Les deux premiers concerts du Festival Orford, Les Violons du Roy (19 juin) et le pianiste André Laplante (20 juin) seront très probablement présentés à guichets fermés. Au moment d'écrire ces lignes, il ne restait que 9 et 93 billets respectivement pour ces représentations. On a même ajouté une supplémentaire pour le concert d'Oliver Jones, «Joyeux anniversaire, Ollie!», qui sera maintenant présenté les 1er et 2 août prochains. «On travaille fort avec les artistes pour qu'ils offrent une seconde représentation. Parfois, il est difficile de répondre à une telle demande», mentionne Davis Joachim.

Même en temps de crise économique, le Festival Orford tire son épingle du jeu. Comment expliquer ce fait? Une grande partie du succès repose sur une programmation dite équilibrée. Il y a certains concerts plus légers, plus décontractés, lesquels plairont à une plus grande partie de la population. «Le reste, ça demeure dans la plus pure des traditions classiques», soutient le directeur général et artistique en expliquant qu'on ne change pas une formule gagnante.
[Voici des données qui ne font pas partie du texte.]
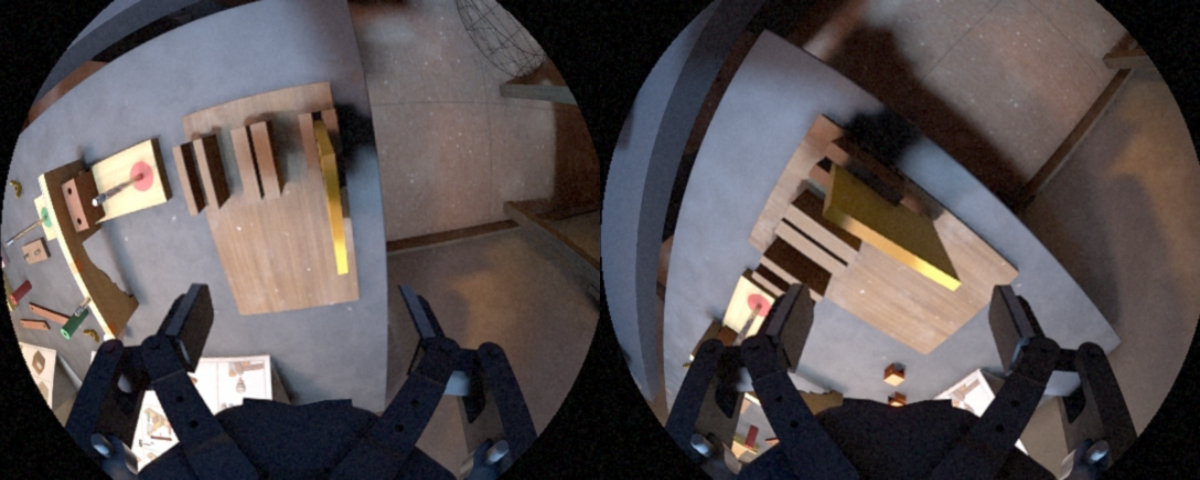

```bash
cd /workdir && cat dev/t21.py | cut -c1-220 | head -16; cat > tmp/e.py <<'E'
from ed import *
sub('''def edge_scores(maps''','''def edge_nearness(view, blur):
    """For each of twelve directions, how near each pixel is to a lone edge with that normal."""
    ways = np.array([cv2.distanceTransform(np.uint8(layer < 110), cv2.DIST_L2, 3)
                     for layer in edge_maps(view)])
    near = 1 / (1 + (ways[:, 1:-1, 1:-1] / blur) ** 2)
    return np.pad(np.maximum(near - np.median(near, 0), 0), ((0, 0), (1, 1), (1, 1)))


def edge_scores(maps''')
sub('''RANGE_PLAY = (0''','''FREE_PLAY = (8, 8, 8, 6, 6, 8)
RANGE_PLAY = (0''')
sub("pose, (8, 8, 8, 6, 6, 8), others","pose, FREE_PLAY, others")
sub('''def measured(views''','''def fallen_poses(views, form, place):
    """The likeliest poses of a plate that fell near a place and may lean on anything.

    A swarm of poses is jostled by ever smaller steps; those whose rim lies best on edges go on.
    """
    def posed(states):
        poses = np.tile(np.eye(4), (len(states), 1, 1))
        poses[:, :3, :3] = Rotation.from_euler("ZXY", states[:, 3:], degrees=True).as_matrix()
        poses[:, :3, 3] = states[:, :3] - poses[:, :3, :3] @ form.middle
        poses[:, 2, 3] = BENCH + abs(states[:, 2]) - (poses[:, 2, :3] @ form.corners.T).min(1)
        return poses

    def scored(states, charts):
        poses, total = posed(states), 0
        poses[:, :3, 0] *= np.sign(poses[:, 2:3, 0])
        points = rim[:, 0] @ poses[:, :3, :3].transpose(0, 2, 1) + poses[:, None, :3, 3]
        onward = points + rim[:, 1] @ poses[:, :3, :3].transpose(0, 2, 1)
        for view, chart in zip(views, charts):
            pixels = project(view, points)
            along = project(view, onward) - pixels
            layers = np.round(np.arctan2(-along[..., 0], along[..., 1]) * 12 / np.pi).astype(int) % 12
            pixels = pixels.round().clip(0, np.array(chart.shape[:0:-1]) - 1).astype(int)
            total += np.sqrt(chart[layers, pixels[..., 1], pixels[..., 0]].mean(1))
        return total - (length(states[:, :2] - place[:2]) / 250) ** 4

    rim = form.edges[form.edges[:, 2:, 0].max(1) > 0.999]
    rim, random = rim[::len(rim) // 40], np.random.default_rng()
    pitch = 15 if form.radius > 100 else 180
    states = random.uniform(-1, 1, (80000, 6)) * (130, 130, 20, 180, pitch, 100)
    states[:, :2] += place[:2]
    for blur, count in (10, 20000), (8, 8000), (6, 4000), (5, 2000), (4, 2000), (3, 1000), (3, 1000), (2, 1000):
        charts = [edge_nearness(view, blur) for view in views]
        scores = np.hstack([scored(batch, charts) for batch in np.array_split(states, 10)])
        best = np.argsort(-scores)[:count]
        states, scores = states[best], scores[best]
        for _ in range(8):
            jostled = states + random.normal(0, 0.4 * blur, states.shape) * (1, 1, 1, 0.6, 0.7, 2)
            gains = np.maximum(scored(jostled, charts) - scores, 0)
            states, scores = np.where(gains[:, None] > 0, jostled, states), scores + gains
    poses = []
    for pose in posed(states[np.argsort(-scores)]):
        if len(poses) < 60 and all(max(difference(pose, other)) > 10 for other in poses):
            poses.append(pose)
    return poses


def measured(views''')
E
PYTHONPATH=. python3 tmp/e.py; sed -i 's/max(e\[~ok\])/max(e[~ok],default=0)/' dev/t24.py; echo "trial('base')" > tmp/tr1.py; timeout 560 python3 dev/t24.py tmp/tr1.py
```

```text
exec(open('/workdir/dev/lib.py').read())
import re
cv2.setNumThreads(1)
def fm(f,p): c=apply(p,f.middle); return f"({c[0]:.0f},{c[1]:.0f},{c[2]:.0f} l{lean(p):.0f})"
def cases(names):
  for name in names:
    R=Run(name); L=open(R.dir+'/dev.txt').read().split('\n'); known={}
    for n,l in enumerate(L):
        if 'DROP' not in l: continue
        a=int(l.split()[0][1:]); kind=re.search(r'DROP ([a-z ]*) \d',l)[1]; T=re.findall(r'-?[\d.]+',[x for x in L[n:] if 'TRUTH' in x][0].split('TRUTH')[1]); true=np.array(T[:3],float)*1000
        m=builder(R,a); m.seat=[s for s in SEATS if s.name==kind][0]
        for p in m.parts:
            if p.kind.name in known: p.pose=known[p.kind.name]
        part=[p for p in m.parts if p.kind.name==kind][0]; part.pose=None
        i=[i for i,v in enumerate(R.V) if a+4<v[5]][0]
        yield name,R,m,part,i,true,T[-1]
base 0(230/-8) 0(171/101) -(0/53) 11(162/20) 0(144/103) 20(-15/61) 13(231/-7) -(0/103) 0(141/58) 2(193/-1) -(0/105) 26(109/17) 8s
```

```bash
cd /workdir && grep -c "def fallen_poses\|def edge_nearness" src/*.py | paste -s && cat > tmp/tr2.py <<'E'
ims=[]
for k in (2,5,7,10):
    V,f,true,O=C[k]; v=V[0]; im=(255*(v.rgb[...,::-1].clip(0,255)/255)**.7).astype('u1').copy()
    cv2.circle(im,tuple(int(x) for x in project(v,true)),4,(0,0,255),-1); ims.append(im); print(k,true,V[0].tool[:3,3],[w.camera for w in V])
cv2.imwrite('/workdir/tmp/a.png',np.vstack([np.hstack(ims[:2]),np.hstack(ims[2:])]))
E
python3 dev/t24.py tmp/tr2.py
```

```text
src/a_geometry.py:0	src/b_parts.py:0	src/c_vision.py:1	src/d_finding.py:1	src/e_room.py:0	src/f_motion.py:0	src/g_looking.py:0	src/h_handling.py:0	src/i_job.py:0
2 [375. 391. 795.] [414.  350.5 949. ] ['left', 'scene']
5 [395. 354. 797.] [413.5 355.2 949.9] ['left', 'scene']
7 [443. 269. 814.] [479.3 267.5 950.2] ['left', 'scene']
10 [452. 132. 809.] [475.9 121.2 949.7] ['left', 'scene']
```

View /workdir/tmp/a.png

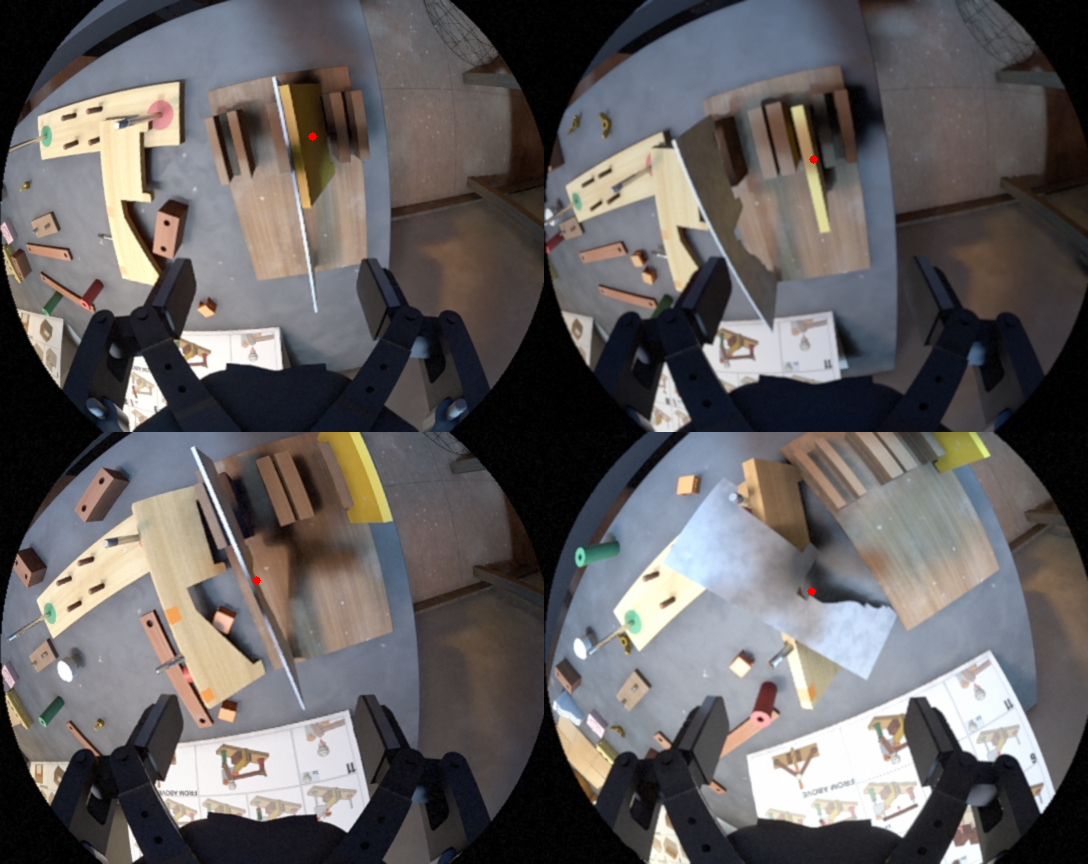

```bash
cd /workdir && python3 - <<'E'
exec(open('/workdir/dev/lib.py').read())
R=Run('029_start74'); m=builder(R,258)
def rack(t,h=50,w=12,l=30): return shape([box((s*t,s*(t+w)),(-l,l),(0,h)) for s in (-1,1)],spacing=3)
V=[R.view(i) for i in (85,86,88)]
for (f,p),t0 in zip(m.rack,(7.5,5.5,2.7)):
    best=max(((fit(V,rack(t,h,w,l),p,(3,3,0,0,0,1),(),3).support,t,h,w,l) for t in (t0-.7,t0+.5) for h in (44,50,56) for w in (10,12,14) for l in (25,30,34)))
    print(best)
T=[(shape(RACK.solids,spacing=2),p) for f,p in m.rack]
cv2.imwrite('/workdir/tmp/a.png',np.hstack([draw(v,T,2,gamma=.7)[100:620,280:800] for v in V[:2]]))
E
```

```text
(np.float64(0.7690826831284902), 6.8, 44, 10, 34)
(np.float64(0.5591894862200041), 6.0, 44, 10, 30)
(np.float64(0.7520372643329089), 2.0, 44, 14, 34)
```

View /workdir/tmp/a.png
Depuis son entrée en poste en septembre 2007, Davis Joachim s'est fait un devoir d'ouvrir les portes de son institution. «Le Centre d'arts Orford, c'est un endroit pour tout le monde. Ça leur appartient. Je veux essayer de combattre le certain élitisme rattaché à la musique classique. On peut tous apprécier les spectacles présentés au Festival Orford», rajoute M. Joachim.

Même si le rideau n'est pas encore levé sur le Festival Orford, le directeur général songe déjà à sa prochaine édition, en plus de lancer plusieurs idées pour célébrer le 60e anniversaire de l'événement en 2011. «Certains concerts doivent être prévus jusqu'à deux ans à l'avance. On s'est d'ailleurs pris d'avance pour confirmer la présence de l'ensemble Roby Lakatos (24 juillet), qui est en demande partout à travers le monde.»